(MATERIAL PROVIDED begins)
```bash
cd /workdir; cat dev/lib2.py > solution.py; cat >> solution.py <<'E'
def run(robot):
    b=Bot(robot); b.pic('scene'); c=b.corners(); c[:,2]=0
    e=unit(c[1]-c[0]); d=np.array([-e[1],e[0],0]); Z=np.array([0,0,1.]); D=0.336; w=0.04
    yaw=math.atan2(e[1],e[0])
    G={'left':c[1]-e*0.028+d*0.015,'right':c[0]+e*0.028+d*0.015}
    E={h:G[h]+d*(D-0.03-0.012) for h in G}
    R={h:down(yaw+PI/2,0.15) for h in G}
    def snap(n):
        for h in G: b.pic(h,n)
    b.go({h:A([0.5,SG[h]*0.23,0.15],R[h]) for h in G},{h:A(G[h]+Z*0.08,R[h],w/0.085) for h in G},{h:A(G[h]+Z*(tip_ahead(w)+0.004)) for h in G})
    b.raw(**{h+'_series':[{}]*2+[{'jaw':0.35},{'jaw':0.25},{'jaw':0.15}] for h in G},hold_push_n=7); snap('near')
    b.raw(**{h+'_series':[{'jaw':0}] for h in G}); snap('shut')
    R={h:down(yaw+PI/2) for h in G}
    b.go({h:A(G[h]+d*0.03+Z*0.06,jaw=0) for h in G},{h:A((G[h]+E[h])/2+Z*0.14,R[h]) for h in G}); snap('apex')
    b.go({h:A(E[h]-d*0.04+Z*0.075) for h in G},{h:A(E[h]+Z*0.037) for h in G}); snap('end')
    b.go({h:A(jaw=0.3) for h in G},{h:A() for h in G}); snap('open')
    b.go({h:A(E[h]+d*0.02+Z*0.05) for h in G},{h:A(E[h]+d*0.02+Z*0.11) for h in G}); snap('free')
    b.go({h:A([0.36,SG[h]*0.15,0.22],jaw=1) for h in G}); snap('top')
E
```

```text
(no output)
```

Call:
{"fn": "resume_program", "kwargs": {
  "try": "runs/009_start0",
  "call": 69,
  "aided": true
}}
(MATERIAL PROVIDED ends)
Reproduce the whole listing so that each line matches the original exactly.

```bash
cd /workdir; cat dev/lib2.py > solution.py; cat >> solution.py <<'E'
def run(robot):
    b=Bot(robot); b.pic('scene'); c=b.corners(); c[:,2]=0
    e=unit(c[1]-c[0]); d=np.array([-e[1],e[0],0]); Z=np.array([0,0,1.]); D=0.336; w=0.04
    yaw=math.atan2(e[1],e[0])
    G={'left':c[1]-e*0.028+d*0.015,'right':c[0]+e*0.028+d*0.015}
    E={h:G[h]+d*(D-0.03-0.012) for h in G}
    R={h:down(yaw+PI/2,0.15) for h in G}
    def snap(n):
        for h in G: b.pic(h,n)
    b.go({h:A([0.5,SG[h]*0.23,0.15],R[h]) for h in G},{h:A(G[h]+Z*0.08,R[h],w/0.085) for h in G},{h:A(G[h]+Z*(tip_ahead(w)+0.004)) for h in G})
    b.raw(**{h+'_series':[{}]*2+[{'jaw':0.35},{'jaw':0.25},{'jaw':0.15}] for h in G},hold_push_n=7); snap('near')
    b.raw(**{h+'_series':[{'jaw':0}] for h in G}); snap('shut')
    R={h:down(yaw+PI/2) for h in G}
    b.go({h:A(G[h]+d*0.03+Z*0.06,jaw=0) for h in G},{h:A((G[h]+E[h])/2+Z*0.14,R[h]) for h in G}); snap('apex')
    b.go({h:A(E[h]-d*0.04+Z*0.075) for h in G},{h:A(E[h]+Z*0.037) for h in G}); snap('end')
    b.go({h:A(jaw=0.3) for h in G},{h:A() for h in G}); snap('open')
    b.go({h:A(E[h]+d*0.02+Z*0.05) for h in G},{h:A(E[h]+d*0.02+Z*0.11) for h in G}); snap('free')
    b.go({h:A([0.36,SG[h]*0.15,0.22],jaw=1) for h in G}); snap('top')
E
```

```text
(no output)
```

Call:
{"fn": "resume_program", "kwargs": {
  "try": "runs/009_start0",
  "call": 69,
  "aided": true
}}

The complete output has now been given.